Conceptual Model: Your mental image of what the controls are doing should be consistent and lead to accurate evaluations of results.
Affordance: The possible physical relationships between a physical object and a person. A chair affords sitting. A window affords seeing through a solid wall.
Signifier: “Signifiers communicate where the action should take place.” A horizontal bar across a door is an affordance that invites pushing. The word “push” is a signifier to remove all doubt. Many doors have hardware, or a lack of hardware, that makes it ambiguous to know how to open it. In this case, a signifier is necessary.
Mapping: The relationship between the controls of a thing and the thing itself. In a car, you turn the steering wheel to the right to turn right. In a boat, you move the tiller to the left to turn right. As long as the user has a mental map of how the control works, both are acceptable.
Your stove top probably has four burners, one in each corner. But the controls are in a straight line. How does each knob map to the burner it controls? What about the light switches in your home or office. Do you know intuitively which switch maps to each light? (Probably not!)
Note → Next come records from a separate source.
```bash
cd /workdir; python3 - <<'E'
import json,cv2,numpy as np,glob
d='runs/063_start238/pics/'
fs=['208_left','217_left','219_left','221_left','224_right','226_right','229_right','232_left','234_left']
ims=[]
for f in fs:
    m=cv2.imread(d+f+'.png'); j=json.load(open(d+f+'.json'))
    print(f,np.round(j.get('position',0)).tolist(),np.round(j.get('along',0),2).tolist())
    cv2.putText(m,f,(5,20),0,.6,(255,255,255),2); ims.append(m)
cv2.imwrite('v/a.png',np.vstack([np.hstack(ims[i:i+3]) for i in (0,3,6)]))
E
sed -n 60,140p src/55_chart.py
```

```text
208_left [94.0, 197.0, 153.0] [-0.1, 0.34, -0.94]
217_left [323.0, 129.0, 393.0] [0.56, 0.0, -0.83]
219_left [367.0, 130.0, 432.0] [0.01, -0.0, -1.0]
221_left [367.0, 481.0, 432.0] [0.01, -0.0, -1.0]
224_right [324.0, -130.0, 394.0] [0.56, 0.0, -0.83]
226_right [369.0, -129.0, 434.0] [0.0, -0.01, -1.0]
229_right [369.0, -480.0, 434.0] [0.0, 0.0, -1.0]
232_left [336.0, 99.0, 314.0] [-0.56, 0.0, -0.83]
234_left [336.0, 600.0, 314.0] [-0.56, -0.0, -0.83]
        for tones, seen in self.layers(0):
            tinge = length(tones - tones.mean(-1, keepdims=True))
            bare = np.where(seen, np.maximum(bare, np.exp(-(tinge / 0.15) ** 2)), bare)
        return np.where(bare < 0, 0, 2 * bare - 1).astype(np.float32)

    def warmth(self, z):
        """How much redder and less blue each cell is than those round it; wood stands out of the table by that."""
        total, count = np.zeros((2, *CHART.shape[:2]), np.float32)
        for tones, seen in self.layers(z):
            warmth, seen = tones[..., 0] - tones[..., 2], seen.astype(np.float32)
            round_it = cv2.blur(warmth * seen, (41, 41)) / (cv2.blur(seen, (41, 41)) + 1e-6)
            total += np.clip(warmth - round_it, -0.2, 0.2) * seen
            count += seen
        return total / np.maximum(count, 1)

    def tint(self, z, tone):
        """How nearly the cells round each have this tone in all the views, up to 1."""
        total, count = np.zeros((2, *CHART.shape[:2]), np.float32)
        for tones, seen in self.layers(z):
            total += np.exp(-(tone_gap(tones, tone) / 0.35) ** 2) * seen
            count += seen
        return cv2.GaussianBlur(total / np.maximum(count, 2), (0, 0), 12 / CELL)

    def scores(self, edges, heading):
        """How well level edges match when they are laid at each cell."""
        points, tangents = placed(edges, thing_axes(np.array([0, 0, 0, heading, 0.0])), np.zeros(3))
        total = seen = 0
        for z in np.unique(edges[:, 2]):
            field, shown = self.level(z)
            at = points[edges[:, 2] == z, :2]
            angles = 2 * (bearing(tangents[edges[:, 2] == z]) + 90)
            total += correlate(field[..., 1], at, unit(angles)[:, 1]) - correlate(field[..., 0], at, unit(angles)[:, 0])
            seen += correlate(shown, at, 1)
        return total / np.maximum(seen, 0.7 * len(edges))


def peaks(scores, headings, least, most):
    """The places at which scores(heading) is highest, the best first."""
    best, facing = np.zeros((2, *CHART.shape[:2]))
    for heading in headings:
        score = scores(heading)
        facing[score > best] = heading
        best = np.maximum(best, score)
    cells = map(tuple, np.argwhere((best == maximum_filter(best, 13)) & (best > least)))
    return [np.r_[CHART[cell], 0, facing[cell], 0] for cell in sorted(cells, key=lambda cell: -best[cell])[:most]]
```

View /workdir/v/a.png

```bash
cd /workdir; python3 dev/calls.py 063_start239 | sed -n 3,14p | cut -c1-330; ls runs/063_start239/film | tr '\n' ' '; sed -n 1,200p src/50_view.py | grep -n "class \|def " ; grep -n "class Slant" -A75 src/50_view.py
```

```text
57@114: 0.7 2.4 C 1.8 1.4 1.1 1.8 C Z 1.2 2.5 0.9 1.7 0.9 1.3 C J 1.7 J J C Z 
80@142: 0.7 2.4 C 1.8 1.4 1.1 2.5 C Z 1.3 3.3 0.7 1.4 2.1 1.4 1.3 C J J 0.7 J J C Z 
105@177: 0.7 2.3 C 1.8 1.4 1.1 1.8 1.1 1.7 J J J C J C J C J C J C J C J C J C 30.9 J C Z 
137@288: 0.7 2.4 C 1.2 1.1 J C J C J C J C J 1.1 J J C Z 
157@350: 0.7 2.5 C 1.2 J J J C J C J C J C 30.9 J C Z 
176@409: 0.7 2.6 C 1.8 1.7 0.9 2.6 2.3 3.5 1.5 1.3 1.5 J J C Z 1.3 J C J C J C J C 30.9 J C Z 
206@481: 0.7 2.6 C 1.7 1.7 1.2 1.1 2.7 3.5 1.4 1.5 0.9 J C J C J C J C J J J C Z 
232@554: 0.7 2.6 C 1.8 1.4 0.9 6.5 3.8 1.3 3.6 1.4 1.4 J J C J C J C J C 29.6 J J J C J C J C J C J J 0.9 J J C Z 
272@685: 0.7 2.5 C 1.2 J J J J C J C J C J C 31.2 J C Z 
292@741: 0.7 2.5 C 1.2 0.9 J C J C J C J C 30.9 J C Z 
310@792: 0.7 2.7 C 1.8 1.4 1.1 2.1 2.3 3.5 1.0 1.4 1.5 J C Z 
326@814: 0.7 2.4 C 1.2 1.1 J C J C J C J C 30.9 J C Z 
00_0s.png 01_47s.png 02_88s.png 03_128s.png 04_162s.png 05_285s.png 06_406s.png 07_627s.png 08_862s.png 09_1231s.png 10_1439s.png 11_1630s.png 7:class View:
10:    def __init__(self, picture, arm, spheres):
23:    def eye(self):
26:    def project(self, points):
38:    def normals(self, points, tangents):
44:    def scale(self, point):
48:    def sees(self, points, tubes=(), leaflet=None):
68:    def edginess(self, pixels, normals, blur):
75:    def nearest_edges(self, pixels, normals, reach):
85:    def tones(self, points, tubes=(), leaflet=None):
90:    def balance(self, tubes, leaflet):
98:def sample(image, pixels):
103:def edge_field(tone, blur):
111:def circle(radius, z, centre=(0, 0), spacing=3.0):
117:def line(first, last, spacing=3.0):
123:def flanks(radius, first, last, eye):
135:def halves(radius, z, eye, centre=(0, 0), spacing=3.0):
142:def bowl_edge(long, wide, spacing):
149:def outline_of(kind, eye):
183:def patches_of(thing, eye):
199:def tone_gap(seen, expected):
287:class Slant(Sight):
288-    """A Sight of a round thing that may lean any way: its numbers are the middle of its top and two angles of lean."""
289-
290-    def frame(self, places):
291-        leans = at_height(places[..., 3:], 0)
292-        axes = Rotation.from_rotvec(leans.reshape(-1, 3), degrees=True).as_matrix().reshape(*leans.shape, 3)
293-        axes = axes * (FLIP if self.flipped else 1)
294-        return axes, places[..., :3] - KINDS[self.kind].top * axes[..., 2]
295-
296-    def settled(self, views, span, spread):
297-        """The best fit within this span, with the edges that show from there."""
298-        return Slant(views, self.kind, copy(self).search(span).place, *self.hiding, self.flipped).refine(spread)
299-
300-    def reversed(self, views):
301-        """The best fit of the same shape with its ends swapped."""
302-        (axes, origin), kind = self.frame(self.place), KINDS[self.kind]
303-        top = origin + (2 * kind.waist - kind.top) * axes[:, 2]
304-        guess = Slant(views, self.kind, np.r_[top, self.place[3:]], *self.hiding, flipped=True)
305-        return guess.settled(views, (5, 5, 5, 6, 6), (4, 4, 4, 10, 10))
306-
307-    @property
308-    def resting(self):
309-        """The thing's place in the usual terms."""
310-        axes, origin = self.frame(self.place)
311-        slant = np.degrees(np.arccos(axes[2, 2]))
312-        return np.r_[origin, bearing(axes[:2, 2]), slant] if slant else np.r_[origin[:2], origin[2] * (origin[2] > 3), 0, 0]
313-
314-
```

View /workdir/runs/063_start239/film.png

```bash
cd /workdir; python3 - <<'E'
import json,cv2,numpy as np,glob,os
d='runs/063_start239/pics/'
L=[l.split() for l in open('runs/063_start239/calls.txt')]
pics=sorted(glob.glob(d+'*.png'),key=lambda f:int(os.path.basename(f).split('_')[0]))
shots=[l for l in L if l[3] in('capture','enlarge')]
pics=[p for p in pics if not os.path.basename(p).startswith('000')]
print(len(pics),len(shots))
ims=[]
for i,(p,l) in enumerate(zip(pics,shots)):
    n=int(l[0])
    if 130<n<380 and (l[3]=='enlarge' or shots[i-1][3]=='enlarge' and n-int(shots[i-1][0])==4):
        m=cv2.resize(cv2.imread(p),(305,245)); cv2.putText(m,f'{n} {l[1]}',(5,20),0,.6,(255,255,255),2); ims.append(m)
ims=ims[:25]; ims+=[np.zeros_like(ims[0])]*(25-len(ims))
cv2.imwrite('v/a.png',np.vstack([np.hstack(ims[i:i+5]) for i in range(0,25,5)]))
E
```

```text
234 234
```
Constraints: Physical, logical, and cultural constraints guide people to use the object correctly and prevent misuse. When replacing batteries, they must be placed in the correct orientation. Yet it is possible to place them backwards which could leave the device unable to function, or even damage it. The plus and minus markings might be there, but they are difficult to read. Physical constraints, so that the batteries can only be inserted with the correct polarity, is a great solution.
We Interact with Objects at Many Levels
The way we interact with things is visceral, behavioral, as well as reflective. Great design appeals at the visceral level of harmonious sound, feel, appearance, and sometimes smell. But that is not enough.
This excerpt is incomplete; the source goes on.